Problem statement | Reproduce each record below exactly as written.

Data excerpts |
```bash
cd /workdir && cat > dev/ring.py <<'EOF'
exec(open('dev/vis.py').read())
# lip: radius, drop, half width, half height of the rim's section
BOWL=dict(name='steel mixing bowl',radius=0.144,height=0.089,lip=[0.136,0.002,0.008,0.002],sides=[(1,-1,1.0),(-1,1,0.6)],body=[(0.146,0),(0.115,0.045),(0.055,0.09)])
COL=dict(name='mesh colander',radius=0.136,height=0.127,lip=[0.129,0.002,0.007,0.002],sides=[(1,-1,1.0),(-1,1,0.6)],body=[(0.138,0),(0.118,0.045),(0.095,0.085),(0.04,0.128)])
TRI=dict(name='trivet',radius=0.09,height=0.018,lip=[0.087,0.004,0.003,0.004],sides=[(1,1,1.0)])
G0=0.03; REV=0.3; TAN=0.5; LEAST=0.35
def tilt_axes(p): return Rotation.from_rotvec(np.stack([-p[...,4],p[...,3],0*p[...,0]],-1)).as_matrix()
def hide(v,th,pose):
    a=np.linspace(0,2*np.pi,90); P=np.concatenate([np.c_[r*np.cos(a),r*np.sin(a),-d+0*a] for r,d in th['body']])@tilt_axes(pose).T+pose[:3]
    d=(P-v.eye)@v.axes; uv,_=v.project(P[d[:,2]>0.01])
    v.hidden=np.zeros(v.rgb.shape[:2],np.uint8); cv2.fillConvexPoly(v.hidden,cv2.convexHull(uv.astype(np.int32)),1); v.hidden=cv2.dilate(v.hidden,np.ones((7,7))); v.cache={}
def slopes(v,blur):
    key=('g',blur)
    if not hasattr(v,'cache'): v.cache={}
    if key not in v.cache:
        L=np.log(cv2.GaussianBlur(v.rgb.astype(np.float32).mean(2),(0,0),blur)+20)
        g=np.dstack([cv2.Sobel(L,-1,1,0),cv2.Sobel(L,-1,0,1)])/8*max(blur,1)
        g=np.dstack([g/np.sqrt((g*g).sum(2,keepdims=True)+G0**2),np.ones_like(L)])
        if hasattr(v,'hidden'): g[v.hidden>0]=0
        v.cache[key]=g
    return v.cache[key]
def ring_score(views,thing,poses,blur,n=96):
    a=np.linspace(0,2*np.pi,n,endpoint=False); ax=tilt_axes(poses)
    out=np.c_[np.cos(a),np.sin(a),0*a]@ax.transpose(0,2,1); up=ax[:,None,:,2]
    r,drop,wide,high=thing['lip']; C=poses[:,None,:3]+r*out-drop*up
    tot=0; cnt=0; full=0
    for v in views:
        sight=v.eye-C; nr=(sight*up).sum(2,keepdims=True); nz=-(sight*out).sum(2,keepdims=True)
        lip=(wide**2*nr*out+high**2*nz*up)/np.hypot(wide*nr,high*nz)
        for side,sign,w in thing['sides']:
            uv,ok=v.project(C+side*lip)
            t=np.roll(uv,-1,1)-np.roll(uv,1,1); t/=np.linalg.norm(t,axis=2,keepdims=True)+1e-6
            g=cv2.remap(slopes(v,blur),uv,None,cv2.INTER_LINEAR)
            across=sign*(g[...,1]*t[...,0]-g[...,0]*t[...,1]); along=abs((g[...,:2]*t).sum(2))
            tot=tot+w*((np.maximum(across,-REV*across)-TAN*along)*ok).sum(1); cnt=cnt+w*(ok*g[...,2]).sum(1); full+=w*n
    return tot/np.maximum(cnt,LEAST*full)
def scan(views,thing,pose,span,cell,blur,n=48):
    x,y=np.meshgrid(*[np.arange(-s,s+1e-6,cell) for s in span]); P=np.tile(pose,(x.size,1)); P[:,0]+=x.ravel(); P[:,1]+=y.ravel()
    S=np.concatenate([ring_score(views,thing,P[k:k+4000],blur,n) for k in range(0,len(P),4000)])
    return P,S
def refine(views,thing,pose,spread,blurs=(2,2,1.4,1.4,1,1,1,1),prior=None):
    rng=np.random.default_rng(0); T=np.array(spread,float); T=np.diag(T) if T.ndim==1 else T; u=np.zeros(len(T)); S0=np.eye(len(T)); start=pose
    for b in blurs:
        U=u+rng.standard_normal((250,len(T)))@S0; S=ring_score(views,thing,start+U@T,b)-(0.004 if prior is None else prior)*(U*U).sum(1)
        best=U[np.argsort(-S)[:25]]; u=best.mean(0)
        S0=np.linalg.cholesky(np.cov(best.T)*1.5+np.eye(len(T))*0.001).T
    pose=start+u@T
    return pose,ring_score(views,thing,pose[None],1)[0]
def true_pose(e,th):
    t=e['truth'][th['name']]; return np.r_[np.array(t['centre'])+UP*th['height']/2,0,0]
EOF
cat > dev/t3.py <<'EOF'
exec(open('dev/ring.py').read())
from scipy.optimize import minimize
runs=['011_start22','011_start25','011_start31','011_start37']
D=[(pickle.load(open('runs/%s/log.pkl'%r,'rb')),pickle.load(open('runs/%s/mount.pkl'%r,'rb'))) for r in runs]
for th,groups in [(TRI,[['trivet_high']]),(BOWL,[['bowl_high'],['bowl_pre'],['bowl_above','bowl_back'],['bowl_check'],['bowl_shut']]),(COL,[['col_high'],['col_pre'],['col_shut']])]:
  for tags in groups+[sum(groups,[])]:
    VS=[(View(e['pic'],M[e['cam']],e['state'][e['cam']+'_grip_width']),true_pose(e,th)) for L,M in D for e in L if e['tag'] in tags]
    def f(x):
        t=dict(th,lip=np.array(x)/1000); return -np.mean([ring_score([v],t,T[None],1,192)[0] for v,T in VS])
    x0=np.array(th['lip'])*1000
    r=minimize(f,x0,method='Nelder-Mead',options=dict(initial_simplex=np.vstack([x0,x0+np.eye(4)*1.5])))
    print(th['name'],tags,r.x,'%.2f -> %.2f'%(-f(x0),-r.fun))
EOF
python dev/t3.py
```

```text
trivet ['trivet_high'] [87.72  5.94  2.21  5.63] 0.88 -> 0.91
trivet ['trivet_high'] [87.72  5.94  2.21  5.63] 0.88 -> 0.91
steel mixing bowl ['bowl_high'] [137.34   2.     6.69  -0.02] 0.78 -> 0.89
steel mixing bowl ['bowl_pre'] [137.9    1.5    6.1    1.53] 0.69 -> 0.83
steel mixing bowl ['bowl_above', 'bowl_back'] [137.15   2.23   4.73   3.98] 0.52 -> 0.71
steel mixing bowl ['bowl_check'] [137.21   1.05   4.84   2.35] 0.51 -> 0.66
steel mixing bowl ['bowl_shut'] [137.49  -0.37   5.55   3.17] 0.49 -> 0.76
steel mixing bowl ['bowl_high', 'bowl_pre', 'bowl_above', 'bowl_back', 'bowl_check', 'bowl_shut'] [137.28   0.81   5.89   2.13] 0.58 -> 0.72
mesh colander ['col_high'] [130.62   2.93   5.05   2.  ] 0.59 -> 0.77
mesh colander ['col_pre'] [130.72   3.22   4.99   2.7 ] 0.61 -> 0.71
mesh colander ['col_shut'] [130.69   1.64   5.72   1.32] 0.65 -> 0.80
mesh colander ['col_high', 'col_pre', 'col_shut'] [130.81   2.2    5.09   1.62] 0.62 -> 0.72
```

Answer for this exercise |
```bash
cd /workdir && cat > dev/ring.py <<'EOF'
exec(open('dev/vis.py').read())
# lip: radius, drop, half width, half height of the rim's section
BOWL=dict(name='steel mixing bowl',radius=0.144,height=0.089,lip=[0.136,0.002,0.008,0.002],sides=[(1,-1,1.0),(-1,1,0.6)],body=[(0.146,0),(0.115,0.045),(0.055,0.09)])
COL=dict(name='mesh colander',radius=0.136,height=0.127,lip=[0.129,0.002,0.007,0.002],sides=[(1,-1,1.0),(-1,1,0.6)],body=[(0.138,0),(0.118,0.045),(0.095,0.085),(0.04,0.128)])
TRI=dict(name='trivet',radius=0.09,height=0.018,lip=[0.087,0.004,0.003,0.004],sides=[(1,1,1.0)])
G0=0.03; REV=0.3; TAN=0.5; LEAST=0.35
def tilt_axes(p): return Rotation.from_rotvec(np.stack([-p[...,4],p[...,3],0*p[...,0]],-1)).as_matrix()
def hide(v,th,pose):
    a=np.linspace(0,2*np.pi,90); P=np.concatenate([np.c_[r*np.cos(a),r*np.sin(a),-d+0*a] for r,d in th['body']])@tilt_axes(pose).T+pose[:3]
    d=(P-v.eye)@v.axes; uv,_=v.project(P[d[:,2]>0.01])
    v.hidden=np.zeros(v.rgb.shape[:2],np.uint8); cv2.fillConvexPoly(v.hidden,cv2.convexHull(uv.astype(np.int32)),1); v.hidden=cv2.dilate(v.hidden,np.ones((7,7))); v.cache={}
def slopes(v,blur):
    key=('g',blur)
    if not hasattr(v,'cache'): v.cache={}
    if key not in v.cache:
        L=np.log(cv2.GaussianBlur(v.rgb.astype(np.float32).mean(2),(0,0),blur)+20)
        g=np.dstack([cv2.Sobel(L,-1,1,0),cv2.Sobel(L,-1,0,1)])/8*max(blur,1)
        g=np.dstack([g/np.sqrt((g*g).sum(2,keepdims=True)+G0**2),np.ones_like(L)])
        if hasattr(v,'hidden'): g[v.hidden>0]=0
        v.cache[key]=g
    return v.cache[key]
def ring_score(views,thing,poses,blur,n=96):
    a=np.linspace(0,2*np.pi,n,endpoint=False); ax=tilt_axes(poses)
    out=np.c_[np.cos(a),np.sin(a),0*a]@ax.transpose(0,2,1); up=ax[:,None,:,2]
    r,drop,wide,high=thing['lip']; C=poses[:,None,:3]+r*out-drop*up
    tot=0; cnt=0; full=0
    for v in views:
        sight=v.eye-C; nr=(sight*up).sum(2,keepdims=True); nz=-(sight*out).sum(2,keepdims=True)
        lip=(wide**2*nr*out+high**2*nz*up)/np.hypot(wide*nr,high*nz)
        for side,sign,w in thing['sides']:
            uv,ok=v.project(C+side*lip)
            t=np.roll(uv,-1,1)-np.roll(uv,1,1); t/=np.linalg.norm(t,axis=2,keepdims=True)+1e-6
            g=cv2.remap(slopes(v,blur),uv,None,cv2.INTER_LINEAR)
            across=sign*(g[...,1]*t[...,0]-g[...,0]*t[...,1]); along=abs((g[...,:2]*t).sum(2))
            tot=tot+w*((np.maximum(across,-REV*across)-TAN*along)*ok).sum(1); cnt=cnt+w*(ok*g[...,2]).sum(1); full+=w*n
    return tot/np.maximum(cnt,LEAST*full)
def scan(views,thing,pose,span,cell,blur,n=48):
    x,y=np.meshgrid(*[np.arange(-s,s+1e-6,cell) for s in span]); P=np.tile(pose,(x.size,1)); P[:,0]+=x.ravel(); P[:,1]+=y.ravel()
    S=np.concatenate([ring_score(views,thing,P[k:k+4000],blur,n) for k in range(0,len(P),4000)])
    return P,S
def refine(views,thing,pose,spread,blurs=(2,2,1.4,1.4,1,1,1,1),prior=None):
    rng=np.random.default_rng(0); T=np.array(spread,float); T=np.diag(T) if T.ndim==1 else T; u=np.zeros(len(T)); S0=np.eye(len(T)); start=pose
    for b in blurs:
        U=u+rng.standard_normal((250,len(T)))@S0; S=ring_score(views,thing,start+U@T,b)-(0.004 if prior is None else prior)*(U*U).sum(1)
        best=U[np.argsort(-S)[:25]]; u=best.mean(0)
        S0=np.linalg.cholesky(np.cov(best.T)*1.5+np.eye(len(T))*0.001).T
    pose=start+u@T
    return pose,ring_score(views,thing,pose[None],1)[0]
def true_pose(e,th):
    t=e['truth'][th['name']]; return np.r_[np.array(t['centre'])+UP*th['height']/2,0,0]
EOF
cat > dev/t3.py <<'EOF'
exec(open('dev/ring.py').read())
from scipy.optimize import minimize
runs=['011_start22','011_start25','011_start31','011_start37']
D=[(pickle.load(open('runs/%s/log.pkl'%r,'rb')),pickle.load(open('runs/%s/mount.pkl'%r,'rb'))) for r in runs]
for th,groups in [(TRI,[['trivet_high']]),(BOWL,[['bowl_high'],['bowl_pre'],['bowl_above','bowl_back'],['bowl_check'],['bowl_shut']]),(COL,[['col_high'],['col_pre'],['col_shut']])]:
  for tags in groups+[sum(groups,[])]:
    VS=[(View(e['pic'],M[e['cam']],e['state'][e['cam']+'_grip_width']),true_pose(e,th)) for L,M in D for e in L if e['tag'] in tags]
    def f(x):
        t=dict(th,lip=np.array(x)/1000); return -np.mean([ring_score([v],t,T[None],1,192)[0] for v,T in VS])
    x0=np.array(th['lip'])*1000
    r=minimize(f,x0,method='Nelder-Mead',options=dict(initial_simplex=np.vstack([x0,x0+np.eye(4)*1.5])))
    print(th['name'],tags,r.x,'%.2f -> %.2f'%(-f(x0),-r.fun))
EOF
python dev/t3.py
```

```text
trivet ['trivet_high'] [87.72  5.94  2.21  5.63] 0.88 -> 0.91
trivet ['trivet_high'] [87.72  5.94  2.21  5.63] 0.88 -> 0.91
steel mixing bowl ['bowl_high'] [137.34   2.     6.69  -0.02] 0.78 -> 0.89
steel mixing bowl ['bowl_pre'] [137.9    1.5    6.1    1.53] 0.69 -> 0.83
steel mixing bowl ['bowl_above', 'bowl_back'] [137.15   2.23   4.73   3.98] 0.52 -> 0.71
steel mixing bowl ['bowl_check'] [137.21   1.05   4.84   2.35] 0.51 -> 0.66
steel mixing bowl ['bowl_shut'] [137.49  -0.37   5.55   3.17] 0.49 -> 0.76
steel mixing bowl ['bowl_high', 'bowl_pre', 'bowl_above', 'bowl_back', 'bowl_check', 'bowl_shut'] [137.28   0.81   5.89   2.13] 0.58 -> 0.72
mesh colander ['col_high'] [130.62   2.93   5.05   2.  ] 0.59 -> 0.77
mesh colander ['col_pre'] [130.72   3.22   4.99   2.7 ] 0.61 -> 0.71
mesh colander ['col_shut'] [130.69   1.64   5.72   1.32] 0.65 -> 0.80
mesh colander ['col_high', 'col_pre', 'col_shut'] [130.81   2.2    5.09   1.62] 0.62 -> 0.72
```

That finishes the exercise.